Digital Square is uniquely positioned around market shaping. There are very few entities out there that make it their mission and entire job to figure out how mature an ecosystem is and build a strategy around it, and that's what I think Digital Square has done with building an ecosystem of choice for global goods. By finding the global goods that are the most mature, we can then build a business case around their sustainable financing so that we can support countries with implementation. 
 
I'm excited about how we take the ambition of shaping digital health markets and ask ourselves—what is the next emerging market for which we need to be one step ahead of the curve?  

In the AI space, for example, we will need a robust regulatory system for these technologies to reach the bedside and have an impact on patient care. We need an enabling ecosystem that captures the right data. When we take a tool that was trained on data that was maybe collected in Massachusetts, but you are trying to use it in Tanzania, we need to be able to test whether it works in Tanzania without just assuming it does. 

Localization is key. In the vaccine space, prior to COVID-19, the continent of Africa produced less than 1 percent of the vaccines that it consumed despite consuming over 25 percent of the global vaccine supply. This system has essentially made a continent reliant on the rest of the world for a critical health intervention. We risk doing the same for digital health technologies like AI.  

Whilst developing digital tools, we need to think about the regulatory systems, manufacturing capability, and technical support capacity that would allow tools to be developed and regulated across Asia, Africa, and Latin America without regularly relying on the rest of the world. There are enough brilliant people in every country that I'm certain that if ministries of health needed support, they should be able to find it locally. The role Digital Square can play as a market-shaping entity is in bringing those folks together, introducing them to the open-source products governments are interested in implementing, and designing a novel business model that allows them to earn a livelihood whilst also supporting the maintenance of the software they're using. 
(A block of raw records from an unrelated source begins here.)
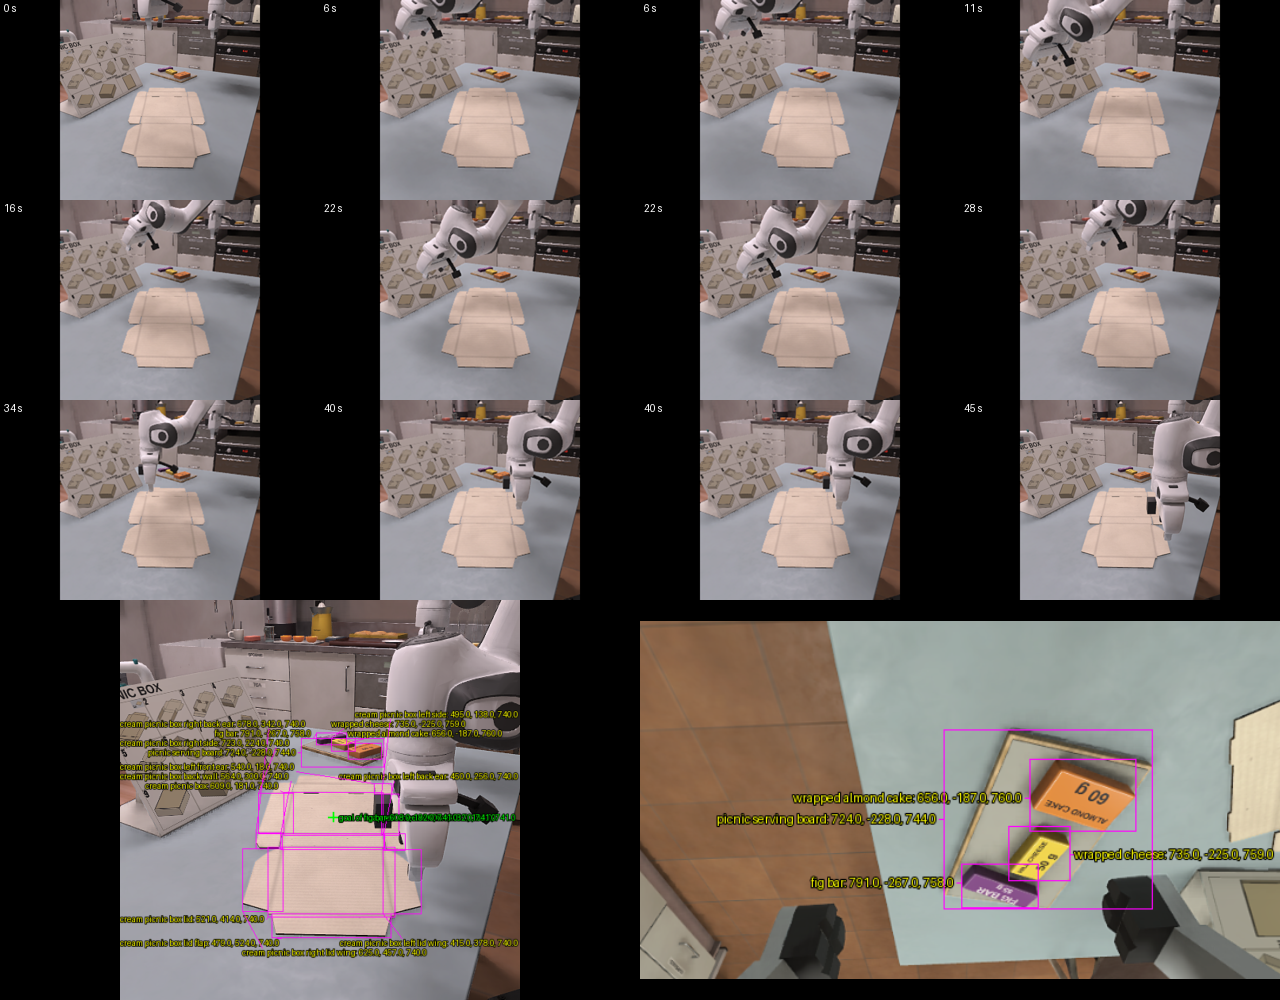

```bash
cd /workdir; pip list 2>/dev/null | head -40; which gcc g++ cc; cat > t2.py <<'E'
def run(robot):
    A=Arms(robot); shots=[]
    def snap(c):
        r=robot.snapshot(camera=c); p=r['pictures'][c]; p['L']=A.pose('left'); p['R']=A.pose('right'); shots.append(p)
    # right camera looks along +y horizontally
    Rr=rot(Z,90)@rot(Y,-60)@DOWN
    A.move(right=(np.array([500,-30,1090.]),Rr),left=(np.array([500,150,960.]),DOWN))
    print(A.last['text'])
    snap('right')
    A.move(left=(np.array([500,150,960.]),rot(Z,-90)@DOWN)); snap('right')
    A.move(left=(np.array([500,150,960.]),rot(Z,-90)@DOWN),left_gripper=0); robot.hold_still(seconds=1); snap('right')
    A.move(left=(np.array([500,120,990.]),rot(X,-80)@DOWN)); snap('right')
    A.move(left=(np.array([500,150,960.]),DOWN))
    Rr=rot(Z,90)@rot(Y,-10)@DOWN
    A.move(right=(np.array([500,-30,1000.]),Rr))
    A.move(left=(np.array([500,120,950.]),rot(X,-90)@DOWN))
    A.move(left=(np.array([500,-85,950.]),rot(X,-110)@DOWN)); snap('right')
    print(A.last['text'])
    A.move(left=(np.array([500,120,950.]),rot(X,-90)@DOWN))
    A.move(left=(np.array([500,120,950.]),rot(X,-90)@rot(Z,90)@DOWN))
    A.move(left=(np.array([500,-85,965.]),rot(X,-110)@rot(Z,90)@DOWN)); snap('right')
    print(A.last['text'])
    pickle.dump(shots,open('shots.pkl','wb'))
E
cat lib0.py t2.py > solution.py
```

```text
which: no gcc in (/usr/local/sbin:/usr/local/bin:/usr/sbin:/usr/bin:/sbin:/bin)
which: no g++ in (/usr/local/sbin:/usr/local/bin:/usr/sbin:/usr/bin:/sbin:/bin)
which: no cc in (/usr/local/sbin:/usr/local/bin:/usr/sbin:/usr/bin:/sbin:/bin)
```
Q: One final question—what book has had the biggest impact on your life? 

The Last Lecture by Randy Pausch

The book that has had the greatest impact on me is The Last Lecture by Randy Pausch. He was a professor of computer science at Carnegie Mellon University, where they have a tradition of inviting professors to give a lecture as if it were the last lecture they ever gave. Pausch was dying of pancreatic cancer at the time and passed away about a year after giving the lecture. 

The two biggest things I took from the book are, first, the importance of having fun at work. The other piece is the idea of brick walls—which he defines as the obstacles that prevent us from achieving the goals we've set for ourselves.  

In my role as the Executive Director at Digital Square, I am sure we’ll face many obstacles, but I couldn’t be more excited to work with you all to address them. We’ve set lofty goals to help advance health equity through digital health and I know that, through teamwork, we can achieve them.  


Welcome, Bilal! We look forward to doing great things together.